We then watched a DVD giving us an idea of what the first week would be like for our bodies whilst, Heather, our councellor sorted out the foodpacks.

Day 1 - My first day, Wednesday 7th, wasn't too difficult, although I am having trouble mixing the foodpacks. I don't seem to be able to get rid of all the lumps. I also had trouble drinking all the water but I think this was because I was at work and very busy. I work for a building society and I was working on the tills so was unable to drink in front of customers. I didn't feel hungry at all though.

Day 2 - Thursday was an easier day. I as a home as my daughter was not at school because of the snow. It was much easier drinking the water at home. I did feel though that I was drowning which made me feel quite queasy at times. I hope I can continue drinking this much.
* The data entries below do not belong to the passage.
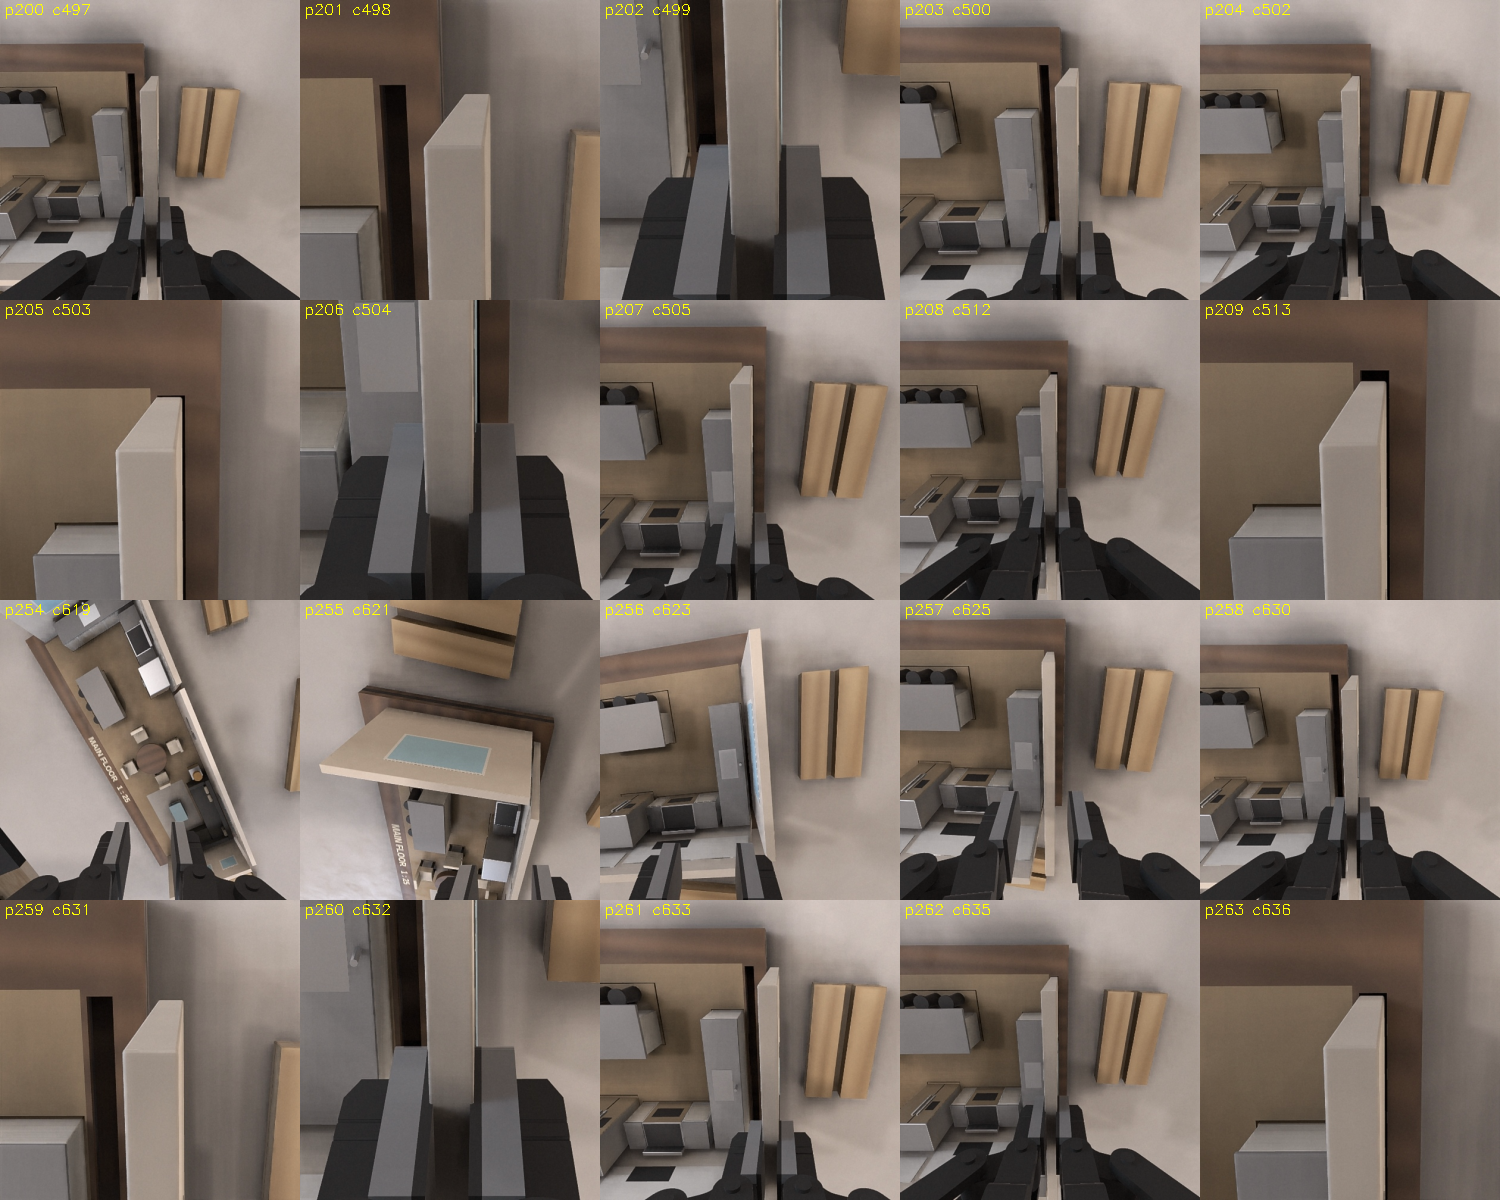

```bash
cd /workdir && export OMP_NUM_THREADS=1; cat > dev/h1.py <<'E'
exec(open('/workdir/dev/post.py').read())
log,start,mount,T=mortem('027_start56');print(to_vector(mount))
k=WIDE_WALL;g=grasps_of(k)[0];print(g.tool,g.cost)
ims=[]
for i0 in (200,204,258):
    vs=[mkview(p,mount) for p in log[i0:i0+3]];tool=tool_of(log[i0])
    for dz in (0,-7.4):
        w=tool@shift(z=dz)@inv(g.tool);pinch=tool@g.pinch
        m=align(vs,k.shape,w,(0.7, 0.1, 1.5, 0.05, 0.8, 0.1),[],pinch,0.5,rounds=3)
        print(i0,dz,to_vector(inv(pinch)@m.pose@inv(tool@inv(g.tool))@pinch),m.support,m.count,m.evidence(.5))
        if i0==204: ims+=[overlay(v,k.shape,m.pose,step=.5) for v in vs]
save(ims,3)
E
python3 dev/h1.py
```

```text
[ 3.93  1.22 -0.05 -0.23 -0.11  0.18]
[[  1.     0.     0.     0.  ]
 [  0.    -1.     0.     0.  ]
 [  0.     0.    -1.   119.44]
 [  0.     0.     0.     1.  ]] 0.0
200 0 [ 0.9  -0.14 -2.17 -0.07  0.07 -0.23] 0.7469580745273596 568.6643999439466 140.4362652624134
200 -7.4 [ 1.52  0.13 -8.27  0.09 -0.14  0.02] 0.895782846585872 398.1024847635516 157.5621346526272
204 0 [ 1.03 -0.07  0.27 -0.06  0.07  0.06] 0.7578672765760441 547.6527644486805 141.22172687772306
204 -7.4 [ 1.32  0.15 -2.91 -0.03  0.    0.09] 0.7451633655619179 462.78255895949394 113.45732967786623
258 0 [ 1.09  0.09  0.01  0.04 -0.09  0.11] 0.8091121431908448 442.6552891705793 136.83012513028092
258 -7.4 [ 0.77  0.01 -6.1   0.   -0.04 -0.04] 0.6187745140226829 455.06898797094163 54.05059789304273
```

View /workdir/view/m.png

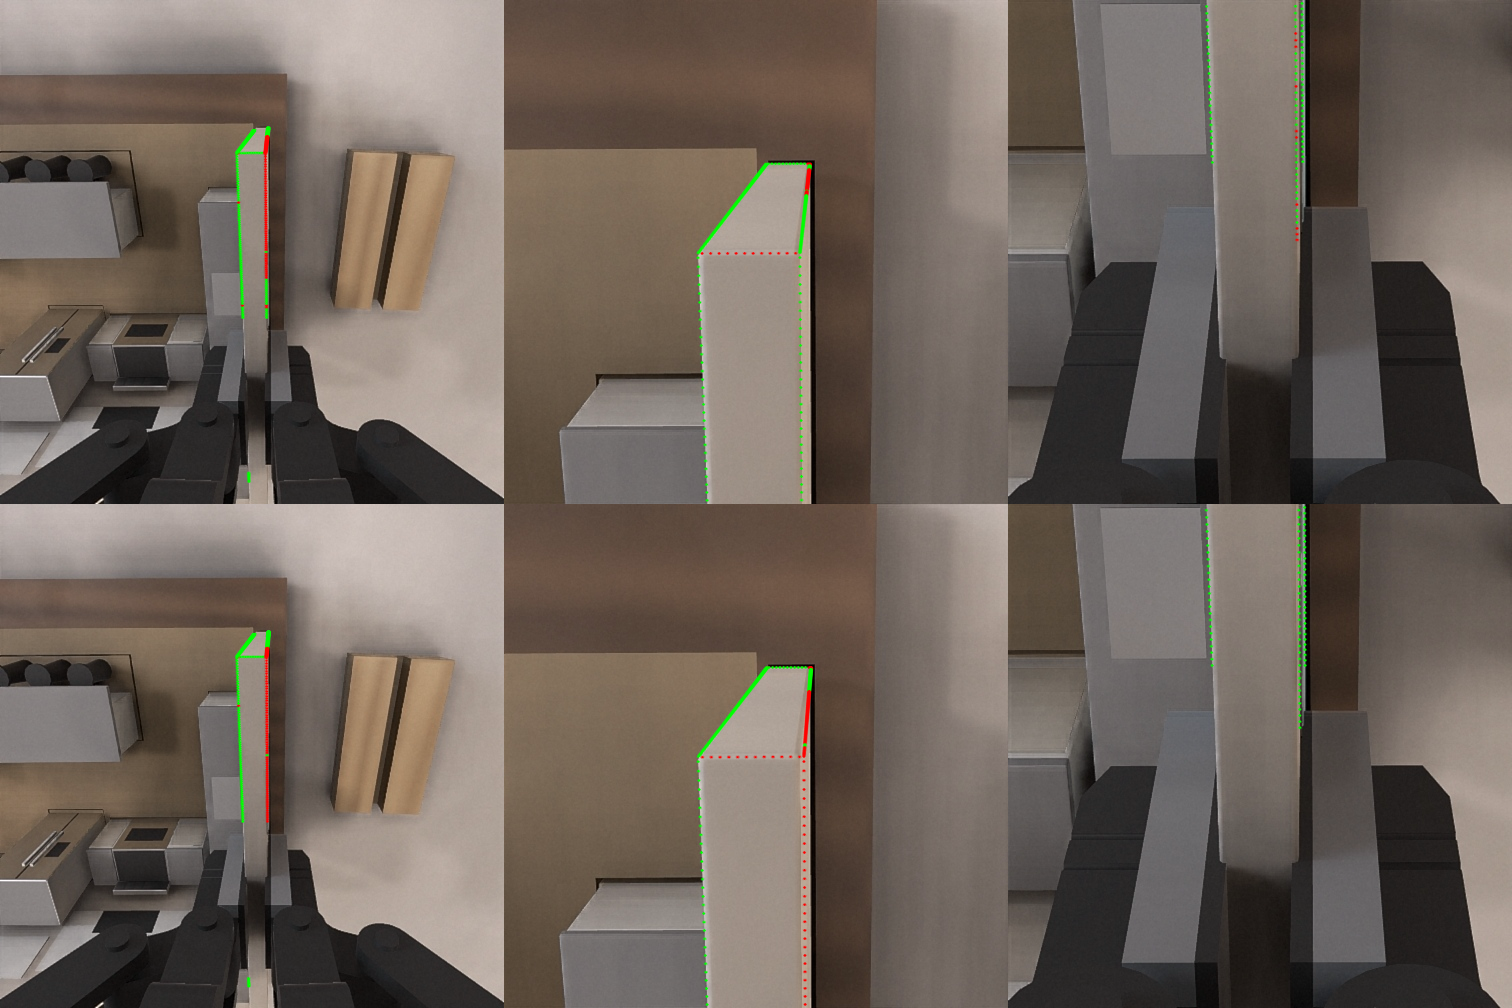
Day 3 - This morning. I woke feeling really energetic and well. My work skirt is not so snug. Good going! The energy didn't last all day though, but that was probably just normal, but doing this makes you notice everything you're feeling. I felt quite hungry when I got home and then the thought of cooking for my husband and daughter made it worse. I shall admit that I became quite tearful but he is very supportive and took over the cooking for me. He said I should give up if I wanted to but I don't want to - and I've also told too many friends and family that I'm doing this. There's no way I'm giving up without a huge fight with my willpower. I shall contnue and take easch day at a time. John, my husband, says I should set goals and rewards (like buying some new skirt when I reach a stone loss). But no way, by the time I get to wear that skirt for probably the second time it would be too big fpr me, wouldn't it? .....So roll on tomorow!